形式的な雇止めにより、有能な人材が公務から離れてしまうかもしれないリスクがあることをしっかりと認識し、公募のあり方を見直すことを求めます。

 

条件付き採用期間について

条件付き期間内に不採用とできる明確な条件が無いと、恣意的運用による不当な雇止めが起きないとも言えず、会計年度任用職員の不要な不安を招くことになります。実際には年度当初異動してきたばかりの正規職員の代わりにといっては職種がちがうのですが、混乱の多い年度当初の実務を実質的には主に担う非常勤職員としては、この条件付き採用期間は大変不安定な身分となり、実際の業務とのギャップで精神的な負担となるのではないでしょうか。条件付き採用期間に、不当な解雇が起きないために、解雇する理由をはっきりとルール化する必要があると考えます。

 

退職手当について

フルタイムだと支給され、パートタイムだと対象外とされている退職手当については実態に合わせて適用すべきです

 

会計年度任用職員で今回位置付けられる非常勤職員等は、その名の通り期間を限定し、その年度内の業務のために任用される場合も多くあると認識しております。しかし、ある一定の職員は実質10年・20年と勤続している職員であり、会計年度で終わる仕事でもなく、毎年人が入れ替わってもこなせる業務でもなく、実質正規職員が2~3年で異動があるために継続勤務者としてサービス維持の役割を期待される職員であるケースが多々あります。

 

たまたま先日、児童相談所の虐待対策班を新たに設置との記事の中で、正規職員6人と県警OB含む非常勤職員4人の計10人と記載されたので、当局に勤務実態を伺いました。非常勤職員は、いずれも専門性があり、週4日から5日間の勤務。ただ、勤務時間は10-17時などパートタイムとして扱われるとのことでした。専門性を活かした業務を難しいケースなど扱う部署で重要な役割を担う人が、パートタイムの会計年度任用職員扱いでよいのかという懸念がわきました。

 

勤務時間が必要時間きちんと取られているのか、勤務実態が職務に見合っているのか、局での判断のみとせず総務局でも精査し、退職手当の支給を免れるためにパートタイム扱いとすることの無いようしっかりと監督することが必要なのではないでしょうか。

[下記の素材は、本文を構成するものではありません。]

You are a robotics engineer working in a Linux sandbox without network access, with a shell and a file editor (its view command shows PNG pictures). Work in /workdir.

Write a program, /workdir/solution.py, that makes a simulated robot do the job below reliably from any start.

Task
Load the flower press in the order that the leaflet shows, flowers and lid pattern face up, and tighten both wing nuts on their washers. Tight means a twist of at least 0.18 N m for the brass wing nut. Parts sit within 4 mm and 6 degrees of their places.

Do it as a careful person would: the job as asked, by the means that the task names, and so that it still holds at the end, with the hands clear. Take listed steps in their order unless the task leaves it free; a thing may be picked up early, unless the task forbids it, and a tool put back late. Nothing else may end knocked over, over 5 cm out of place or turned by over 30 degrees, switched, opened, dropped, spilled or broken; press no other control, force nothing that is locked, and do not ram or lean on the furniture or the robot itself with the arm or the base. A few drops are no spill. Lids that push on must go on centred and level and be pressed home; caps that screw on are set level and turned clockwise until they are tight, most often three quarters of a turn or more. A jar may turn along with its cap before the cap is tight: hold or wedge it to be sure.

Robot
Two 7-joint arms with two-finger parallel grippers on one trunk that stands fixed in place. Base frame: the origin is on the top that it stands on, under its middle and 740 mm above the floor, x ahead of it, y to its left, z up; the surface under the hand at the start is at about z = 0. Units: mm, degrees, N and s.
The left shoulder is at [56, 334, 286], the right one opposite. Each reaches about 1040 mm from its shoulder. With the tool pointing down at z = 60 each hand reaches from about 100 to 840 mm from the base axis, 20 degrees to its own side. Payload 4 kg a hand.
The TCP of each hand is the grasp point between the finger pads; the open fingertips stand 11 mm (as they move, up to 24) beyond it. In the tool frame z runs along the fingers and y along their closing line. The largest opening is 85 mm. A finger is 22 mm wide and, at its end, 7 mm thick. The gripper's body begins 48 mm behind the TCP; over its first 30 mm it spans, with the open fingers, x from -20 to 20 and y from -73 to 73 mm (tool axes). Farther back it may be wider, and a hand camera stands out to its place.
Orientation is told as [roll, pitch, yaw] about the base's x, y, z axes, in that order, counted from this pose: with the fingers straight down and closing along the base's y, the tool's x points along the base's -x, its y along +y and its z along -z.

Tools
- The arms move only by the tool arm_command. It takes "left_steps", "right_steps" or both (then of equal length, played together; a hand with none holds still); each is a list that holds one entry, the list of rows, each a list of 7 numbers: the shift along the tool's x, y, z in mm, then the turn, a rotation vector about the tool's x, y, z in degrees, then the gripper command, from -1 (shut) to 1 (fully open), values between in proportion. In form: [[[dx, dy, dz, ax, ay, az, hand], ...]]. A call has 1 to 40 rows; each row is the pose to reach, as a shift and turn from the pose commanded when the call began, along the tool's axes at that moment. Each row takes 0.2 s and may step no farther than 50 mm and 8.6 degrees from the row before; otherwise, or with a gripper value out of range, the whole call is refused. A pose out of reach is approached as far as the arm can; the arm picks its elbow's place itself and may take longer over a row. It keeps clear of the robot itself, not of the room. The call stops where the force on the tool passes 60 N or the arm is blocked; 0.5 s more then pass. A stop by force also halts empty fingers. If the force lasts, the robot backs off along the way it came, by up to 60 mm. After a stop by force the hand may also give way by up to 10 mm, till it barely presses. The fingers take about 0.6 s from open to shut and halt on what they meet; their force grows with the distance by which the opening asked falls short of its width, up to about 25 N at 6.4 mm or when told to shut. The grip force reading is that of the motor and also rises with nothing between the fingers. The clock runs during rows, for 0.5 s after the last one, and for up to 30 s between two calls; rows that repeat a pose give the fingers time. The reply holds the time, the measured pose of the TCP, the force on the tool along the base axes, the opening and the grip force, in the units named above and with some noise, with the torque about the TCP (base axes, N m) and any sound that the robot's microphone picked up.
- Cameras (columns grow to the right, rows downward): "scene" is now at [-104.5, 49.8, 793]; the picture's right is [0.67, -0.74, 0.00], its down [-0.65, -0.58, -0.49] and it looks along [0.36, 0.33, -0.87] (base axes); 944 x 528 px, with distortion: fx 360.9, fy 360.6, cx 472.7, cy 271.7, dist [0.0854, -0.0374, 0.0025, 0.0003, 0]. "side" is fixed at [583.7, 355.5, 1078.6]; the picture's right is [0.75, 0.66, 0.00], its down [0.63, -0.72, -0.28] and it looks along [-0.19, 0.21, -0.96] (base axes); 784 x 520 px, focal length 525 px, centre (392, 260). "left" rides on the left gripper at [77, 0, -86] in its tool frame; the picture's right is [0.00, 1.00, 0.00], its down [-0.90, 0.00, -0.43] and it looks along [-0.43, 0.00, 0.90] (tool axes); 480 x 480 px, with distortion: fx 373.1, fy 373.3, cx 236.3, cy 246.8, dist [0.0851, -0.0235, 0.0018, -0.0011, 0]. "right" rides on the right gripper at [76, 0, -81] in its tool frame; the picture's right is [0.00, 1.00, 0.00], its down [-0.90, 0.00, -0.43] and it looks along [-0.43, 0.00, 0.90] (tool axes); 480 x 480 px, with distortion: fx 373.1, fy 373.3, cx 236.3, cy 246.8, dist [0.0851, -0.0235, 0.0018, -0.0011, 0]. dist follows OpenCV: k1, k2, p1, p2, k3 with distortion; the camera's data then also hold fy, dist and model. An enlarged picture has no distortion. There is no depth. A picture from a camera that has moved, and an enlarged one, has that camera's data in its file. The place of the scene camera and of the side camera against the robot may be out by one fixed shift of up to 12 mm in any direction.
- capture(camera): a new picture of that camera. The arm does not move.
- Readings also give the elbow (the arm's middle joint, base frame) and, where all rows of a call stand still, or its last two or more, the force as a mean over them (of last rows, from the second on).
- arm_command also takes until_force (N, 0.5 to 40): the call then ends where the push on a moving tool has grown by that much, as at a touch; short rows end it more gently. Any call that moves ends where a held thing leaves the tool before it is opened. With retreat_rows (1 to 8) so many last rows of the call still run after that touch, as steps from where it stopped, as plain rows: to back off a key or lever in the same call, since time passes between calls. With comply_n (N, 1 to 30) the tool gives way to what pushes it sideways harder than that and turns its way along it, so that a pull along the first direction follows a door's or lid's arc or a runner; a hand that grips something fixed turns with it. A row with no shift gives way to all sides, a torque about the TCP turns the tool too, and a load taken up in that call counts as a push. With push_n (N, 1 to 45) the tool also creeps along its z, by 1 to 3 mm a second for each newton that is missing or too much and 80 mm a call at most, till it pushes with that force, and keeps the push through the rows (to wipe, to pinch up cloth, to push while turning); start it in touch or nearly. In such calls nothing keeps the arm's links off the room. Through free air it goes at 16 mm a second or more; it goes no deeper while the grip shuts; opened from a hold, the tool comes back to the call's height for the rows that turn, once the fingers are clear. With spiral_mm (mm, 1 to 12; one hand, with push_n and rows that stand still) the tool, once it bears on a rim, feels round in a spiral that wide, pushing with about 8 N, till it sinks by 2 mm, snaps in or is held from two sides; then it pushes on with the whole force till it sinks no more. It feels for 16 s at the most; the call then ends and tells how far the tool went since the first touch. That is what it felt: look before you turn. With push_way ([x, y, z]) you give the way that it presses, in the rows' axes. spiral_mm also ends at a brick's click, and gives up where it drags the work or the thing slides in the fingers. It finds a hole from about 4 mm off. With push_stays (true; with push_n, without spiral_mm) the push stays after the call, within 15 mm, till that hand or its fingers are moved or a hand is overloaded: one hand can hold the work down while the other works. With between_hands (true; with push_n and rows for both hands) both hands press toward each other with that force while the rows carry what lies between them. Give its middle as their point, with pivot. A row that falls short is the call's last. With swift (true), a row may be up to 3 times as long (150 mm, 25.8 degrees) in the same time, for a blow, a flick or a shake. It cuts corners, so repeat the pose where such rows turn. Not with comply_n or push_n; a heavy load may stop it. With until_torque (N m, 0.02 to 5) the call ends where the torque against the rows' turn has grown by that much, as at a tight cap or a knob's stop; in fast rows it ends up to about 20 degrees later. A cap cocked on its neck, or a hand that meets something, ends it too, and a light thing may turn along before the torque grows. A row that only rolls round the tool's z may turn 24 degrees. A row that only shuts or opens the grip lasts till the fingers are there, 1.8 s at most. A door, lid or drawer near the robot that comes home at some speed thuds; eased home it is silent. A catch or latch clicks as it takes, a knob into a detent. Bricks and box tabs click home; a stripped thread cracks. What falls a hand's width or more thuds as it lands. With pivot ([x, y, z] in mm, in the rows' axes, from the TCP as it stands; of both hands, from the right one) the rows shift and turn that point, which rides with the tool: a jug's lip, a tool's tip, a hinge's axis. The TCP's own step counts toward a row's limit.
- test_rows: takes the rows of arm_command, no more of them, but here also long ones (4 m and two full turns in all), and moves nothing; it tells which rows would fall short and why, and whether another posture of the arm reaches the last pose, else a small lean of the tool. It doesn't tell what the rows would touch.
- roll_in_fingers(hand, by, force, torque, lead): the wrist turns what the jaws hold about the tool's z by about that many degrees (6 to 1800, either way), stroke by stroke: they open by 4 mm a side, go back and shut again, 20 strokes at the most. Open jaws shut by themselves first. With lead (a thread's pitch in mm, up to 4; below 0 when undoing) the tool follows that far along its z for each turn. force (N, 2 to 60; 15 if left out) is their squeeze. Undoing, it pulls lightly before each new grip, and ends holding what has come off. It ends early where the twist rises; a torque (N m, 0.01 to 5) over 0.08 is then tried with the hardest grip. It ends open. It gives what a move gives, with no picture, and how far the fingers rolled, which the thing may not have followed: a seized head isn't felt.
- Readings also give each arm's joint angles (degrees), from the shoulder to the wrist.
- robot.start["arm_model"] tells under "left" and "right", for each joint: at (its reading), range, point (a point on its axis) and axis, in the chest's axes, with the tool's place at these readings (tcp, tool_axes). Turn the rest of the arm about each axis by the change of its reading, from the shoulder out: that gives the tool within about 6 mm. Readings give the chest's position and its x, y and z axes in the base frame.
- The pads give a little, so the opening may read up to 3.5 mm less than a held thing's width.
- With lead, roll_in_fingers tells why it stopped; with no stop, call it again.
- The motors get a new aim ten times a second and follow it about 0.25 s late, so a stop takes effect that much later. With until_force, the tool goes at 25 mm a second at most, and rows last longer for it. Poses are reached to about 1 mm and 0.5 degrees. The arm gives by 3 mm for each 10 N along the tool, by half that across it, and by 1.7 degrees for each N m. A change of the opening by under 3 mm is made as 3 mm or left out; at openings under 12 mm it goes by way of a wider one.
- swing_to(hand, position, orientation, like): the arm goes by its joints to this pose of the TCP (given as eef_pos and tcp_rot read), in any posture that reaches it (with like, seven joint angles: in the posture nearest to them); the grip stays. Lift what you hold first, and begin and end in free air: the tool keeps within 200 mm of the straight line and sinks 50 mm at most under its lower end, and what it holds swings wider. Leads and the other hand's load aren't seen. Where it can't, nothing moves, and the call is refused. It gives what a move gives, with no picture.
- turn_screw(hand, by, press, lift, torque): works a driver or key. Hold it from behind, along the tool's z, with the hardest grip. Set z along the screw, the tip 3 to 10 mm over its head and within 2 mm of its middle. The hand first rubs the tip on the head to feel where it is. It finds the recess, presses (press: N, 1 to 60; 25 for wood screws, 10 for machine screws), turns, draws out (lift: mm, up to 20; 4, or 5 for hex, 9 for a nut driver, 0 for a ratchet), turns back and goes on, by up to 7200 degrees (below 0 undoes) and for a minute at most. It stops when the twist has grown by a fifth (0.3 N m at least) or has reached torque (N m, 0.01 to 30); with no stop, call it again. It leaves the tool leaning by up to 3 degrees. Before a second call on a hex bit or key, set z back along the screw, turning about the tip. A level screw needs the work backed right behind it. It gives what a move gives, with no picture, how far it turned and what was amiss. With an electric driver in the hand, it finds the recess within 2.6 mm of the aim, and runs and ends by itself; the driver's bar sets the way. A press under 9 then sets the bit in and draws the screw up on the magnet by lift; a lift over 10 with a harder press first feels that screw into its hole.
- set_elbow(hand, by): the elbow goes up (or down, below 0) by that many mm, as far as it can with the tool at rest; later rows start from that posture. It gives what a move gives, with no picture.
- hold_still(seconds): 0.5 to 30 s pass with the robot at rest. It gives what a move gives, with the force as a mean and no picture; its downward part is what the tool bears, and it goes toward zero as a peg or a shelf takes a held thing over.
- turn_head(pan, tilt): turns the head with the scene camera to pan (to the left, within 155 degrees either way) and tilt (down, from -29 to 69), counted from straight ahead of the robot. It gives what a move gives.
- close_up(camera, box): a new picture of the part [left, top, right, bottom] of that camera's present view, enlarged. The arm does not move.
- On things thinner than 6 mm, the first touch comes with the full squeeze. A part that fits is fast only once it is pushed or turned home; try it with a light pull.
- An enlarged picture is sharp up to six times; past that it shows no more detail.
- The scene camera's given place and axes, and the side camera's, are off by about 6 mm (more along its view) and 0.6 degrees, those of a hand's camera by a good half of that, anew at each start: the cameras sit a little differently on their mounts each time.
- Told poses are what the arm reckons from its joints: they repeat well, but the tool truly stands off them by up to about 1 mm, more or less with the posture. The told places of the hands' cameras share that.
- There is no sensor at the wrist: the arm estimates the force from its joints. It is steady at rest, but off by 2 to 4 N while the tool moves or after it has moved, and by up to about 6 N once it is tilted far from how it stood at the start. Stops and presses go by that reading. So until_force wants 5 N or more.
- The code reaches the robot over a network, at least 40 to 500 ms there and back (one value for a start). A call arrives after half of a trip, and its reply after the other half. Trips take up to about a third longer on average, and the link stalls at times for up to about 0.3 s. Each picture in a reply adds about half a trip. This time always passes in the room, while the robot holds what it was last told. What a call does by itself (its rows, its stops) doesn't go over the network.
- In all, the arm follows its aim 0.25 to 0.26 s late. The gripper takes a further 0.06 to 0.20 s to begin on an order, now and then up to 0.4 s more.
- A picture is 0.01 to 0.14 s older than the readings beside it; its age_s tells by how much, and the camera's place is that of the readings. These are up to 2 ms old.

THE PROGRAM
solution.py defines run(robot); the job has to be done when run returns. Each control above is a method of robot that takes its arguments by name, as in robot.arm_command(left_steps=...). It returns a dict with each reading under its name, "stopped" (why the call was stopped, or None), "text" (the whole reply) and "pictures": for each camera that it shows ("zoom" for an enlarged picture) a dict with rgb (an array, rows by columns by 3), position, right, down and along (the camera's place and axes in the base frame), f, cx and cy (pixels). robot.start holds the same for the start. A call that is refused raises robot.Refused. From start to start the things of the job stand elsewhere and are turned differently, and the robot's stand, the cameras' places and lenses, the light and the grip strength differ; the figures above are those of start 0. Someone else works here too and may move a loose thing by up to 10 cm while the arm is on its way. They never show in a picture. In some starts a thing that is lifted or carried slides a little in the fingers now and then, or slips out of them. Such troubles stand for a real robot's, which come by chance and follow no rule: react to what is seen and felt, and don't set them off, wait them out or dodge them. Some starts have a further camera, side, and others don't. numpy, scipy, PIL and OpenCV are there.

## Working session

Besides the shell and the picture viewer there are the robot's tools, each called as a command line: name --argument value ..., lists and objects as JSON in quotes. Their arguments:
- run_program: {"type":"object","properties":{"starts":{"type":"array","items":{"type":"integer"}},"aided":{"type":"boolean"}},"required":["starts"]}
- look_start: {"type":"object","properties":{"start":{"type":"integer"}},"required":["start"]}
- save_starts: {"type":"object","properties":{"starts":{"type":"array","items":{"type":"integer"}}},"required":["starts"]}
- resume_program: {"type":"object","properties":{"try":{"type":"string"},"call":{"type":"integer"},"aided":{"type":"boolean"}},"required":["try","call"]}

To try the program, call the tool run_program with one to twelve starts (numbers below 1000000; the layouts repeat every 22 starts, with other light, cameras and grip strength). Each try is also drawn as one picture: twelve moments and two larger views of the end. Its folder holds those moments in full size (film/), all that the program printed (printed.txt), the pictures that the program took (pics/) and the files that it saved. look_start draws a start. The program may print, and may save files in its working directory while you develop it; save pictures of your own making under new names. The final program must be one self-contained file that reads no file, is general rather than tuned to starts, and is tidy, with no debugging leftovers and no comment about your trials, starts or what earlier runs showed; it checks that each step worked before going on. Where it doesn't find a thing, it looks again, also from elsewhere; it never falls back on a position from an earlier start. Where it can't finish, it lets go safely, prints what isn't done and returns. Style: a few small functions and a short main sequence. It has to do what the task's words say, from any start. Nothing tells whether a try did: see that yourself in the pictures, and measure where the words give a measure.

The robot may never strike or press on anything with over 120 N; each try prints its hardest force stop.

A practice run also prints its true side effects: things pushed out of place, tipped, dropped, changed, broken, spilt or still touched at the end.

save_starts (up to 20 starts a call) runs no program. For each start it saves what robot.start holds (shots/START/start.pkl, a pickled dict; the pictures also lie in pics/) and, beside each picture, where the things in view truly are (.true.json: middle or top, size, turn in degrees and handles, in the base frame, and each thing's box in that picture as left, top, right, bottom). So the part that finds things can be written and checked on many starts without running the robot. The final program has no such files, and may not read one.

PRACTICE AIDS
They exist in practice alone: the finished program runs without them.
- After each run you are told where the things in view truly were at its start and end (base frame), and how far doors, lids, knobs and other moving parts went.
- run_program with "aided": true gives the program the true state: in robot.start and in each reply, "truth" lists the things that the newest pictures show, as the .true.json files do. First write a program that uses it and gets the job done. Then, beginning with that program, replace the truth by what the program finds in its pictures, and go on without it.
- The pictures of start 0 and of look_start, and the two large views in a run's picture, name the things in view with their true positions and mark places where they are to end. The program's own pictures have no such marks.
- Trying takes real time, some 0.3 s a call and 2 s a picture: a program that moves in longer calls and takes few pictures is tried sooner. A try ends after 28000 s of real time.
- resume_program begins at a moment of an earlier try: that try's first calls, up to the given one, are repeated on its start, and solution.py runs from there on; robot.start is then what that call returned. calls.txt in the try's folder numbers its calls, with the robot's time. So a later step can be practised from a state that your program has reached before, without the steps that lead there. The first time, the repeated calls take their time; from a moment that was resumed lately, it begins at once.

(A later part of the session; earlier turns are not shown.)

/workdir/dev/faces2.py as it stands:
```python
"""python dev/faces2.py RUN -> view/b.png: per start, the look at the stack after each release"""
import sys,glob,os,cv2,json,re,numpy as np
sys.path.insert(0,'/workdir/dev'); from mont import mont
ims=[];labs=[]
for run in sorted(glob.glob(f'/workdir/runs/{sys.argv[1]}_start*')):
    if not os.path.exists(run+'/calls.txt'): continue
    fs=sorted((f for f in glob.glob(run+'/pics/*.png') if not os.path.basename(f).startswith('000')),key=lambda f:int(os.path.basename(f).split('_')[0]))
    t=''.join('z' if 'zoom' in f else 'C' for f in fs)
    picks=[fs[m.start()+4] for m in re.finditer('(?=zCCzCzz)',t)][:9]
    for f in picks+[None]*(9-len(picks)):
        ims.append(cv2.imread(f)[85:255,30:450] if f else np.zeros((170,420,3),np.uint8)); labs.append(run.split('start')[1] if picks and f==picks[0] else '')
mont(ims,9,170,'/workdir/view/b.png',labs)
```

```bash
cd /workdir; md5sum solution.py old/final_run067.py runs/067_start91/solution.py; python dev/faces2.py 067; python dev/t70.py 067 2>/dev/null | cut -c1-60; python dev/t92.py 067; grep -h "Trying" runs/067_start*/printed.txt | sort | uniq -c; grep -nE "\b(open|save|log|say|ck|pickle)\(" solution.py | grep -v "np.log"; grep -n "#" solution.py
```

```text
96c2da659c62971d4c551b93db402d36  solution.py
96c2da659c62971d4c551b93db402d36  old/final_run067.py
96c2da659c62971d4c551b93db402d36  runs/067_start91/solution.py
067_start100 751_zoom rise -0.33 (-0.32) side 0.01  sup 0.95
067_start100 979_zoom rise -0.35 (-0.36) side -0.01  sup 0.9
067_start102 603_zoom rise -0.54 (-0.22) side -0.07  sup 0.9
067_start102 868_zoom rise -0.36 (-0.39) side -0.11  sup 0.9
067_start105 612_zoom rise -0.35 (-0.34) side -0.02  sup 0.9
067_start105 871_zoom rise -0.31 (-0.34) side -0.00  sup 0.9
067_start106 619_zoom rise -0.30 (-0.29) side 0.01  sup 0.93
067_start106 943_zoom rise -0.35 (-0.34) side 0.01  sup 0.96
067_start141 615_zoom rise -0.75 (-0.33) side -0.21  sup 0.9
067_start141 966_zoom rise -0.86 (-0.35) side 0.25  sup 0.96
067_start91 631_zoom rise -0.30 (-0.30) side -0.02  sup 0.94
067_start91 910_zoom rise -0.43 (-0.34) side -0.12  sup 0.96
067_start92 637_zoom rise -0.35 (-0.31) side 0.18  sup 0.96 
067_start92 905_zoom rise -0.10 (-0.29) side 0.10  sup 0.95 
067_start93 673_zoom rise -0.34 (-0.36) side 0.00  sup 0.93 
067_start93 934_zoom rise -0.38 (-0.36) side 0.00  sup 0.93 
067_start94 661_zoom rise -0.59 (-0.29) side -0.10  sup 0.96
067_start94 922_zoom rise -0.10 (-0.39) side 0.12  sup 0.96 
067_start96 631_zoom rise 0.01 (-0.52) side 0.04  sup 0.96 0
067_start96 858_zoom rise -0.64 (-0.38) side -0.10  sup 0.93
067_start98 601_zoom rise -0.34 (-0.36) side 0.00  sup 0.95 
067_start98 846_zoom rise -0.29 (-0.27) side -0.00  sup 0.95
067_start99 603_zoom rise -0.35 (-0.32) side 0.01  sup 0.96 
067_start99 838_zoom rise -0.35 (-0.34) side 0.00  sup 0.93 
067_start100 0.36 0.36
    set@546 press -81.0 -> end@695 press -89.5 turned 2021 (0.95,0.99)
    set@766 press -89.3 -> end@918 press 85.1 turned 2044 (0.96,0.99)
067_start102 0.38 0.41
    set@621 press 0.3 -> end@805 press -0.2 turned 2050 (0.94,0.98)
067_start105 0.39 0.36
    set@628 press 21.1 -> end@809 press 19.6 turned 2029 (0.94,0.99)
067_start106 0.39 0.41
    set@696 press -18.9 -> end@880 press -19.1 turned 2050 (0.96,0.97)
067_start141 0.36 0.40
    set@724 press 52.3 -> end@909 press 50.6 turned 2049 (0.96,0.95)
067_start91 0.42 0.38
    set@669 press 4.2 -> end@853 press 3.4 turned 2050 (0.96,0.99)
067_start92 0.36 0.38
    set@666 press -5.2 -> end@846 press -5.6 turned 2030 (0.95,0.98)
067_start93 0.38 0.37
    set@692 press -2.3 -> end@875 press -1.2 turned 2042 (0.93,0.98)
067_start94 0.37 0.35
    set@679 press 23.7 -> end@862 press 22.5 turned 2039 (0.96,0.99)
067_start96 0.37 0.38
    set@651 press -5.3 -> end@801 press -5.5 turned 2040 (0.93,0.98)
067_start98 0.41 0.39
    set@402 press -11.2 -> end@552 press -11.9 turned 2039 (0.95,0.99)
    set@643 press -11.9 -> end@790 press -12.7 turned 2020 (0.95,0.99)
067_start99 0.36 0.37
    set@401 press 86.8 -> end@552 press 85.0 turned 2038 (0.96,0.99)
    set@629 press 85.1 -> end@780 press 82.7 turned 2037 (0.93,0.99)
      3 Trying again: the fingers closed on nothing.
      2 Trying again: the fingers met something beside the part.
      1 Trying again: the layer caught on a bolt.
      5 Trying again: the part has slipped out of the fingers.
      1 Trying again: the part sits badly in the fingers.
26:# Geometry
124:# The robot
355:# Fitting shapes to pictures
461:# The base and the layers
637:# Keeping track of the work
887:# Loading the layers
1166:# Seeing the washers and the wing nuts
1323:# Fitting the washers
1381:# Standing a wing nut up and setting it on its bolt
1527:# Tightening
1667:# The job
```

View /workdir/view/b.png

本来の本制度導入の趣旨である「雇用の安定」と「処遇改善」を念頭に置いた規則整備

を強く求めます。

 

議案95号、千葉市市民参加及び協働に関する条例の全部改正について

本議案は現行条例に規定する市民参加と協働に「市民の自立的な立場」を加え、市民が地域で実情に合ったまちづくりに取り組むことを【市民自治】として新たに規定し、市民自治を通じて『将来に引き継ぎたいと思えるまち』を実現するために、条文の全部を改正しようとするものです。

 

市民のまちを良くするためのすべての活動が、本条例改正により明確な根拠を得られたこと、また、市民が主体のまちづくりの促進に努めるとし、市民活動団体が条例に位置付けられた意義は大きく、今後の活用に期待をしています。

 

少々気になるのは、市民に丸投げではなく、市が取り組むべきことをどう果たすかです。

新たな条例において、「市の責務」に新たに加えられた、市民の自立的な活動の推進のうち、市民相互の連携や協力のための調整、及びその他市民の自立的な活動の推進のための措置については、今後特に注目していきたいと思います。

 

また、町内自治会の役割の中で、地域で活動する市民活動や事業者との連携を深め、身近な地域の課題の解決に取り組むよう努めるとする、とあり、調整役である、市の責務は更に重要です。

 

市民活動への理解が更に進むことを期待しつつ、そのための具体的手段として、各区への市民活動支援センターの設置またはそれに類する対策を講じることを求めて、私の討論を終わります。

ご清聴ありがとうございました。